Tap water is just as good for you as bottled water. 40% of bottled waters are just tap water with some added ingredients.If you must buy bottled water be sure to read the label.

Bottled water label items:

Artesian, ground, spring, well water: These may or may not be treated, spring is collected as it comes to the surface, the rest of these comes from wells except ground water which may be collected either way.

Distilled water: Steam from boiling water is recondensed then bottled. This kills microbes and removes minerals, but ruins the flavor of the water.

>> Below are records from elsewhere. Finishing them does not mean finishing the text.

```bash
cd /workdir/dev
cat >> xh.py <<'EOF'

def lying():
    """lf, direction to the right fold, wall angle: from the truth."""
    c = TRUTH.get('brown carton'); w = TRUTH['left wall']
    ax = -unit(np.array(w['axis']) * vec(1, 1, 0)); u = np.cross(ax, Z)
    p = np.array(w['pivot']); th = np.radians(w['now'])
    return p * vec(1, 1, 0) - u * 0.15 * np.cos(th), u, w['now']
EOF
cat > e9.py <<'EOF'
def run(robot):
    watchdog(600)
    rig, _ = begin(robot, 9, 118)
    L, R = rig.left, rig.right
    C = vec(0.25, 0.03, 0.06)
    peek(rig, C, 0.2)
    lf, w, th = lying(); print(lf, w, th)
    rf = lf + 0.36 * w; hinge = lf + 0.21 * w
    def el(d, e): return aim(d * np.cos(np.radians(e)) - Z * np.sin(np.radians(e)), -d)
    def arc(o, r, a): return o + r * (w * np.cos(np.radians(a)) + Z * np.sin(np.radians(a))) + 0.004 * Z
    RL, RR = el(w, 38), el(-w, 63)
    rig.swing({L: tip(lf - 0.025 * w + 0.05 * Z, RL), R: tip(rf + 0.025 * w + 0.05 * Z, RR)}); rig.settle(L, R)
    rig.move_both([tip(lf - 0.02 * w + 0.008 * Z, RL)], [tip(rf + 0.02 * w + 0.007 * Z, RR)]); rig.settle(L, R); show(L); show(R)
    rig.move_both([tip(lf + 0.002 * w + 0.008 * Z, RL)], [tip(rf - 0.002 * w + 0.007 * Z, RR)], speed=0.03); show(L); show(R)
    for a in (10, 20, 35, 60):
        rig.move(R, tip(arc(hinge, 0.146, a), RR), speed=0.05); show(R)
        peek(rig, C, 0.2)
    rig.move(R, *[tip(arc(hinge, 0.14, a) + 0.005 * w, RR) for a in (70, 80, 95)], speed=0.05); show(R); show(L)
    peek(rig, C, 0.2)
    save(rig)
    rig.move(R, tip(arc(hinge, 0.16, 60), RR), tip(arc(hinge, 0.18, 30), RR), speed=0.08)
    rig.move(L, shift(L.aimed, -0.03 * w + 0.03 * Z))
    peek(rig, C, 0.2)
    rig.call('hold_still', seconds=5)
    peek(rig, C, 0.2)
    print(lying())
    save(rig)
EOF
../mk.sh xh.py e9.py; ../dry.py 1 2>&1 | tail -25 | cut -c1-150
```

Mineral water: Ground water containing 250 ppm of dissolved solids.

Purified: Water that is free of chemicals, no more than 10 ppm of dissolved solids.

Sterile water: Free of all microbes.

Glacier water, mountain water: This has no meaning, these are just marketing terms.

Micron filtration: Water filtered through screens with small holes to filter out microbes and chemicals.

Ozonation: Water is distilled using ozone to kill microbes.

Reverse osmosis: Water is forced under pressure through membrane removing all microbes, minerals, and chemicals.

Ultraviolet light: Water is passed through uv light killing most microbes.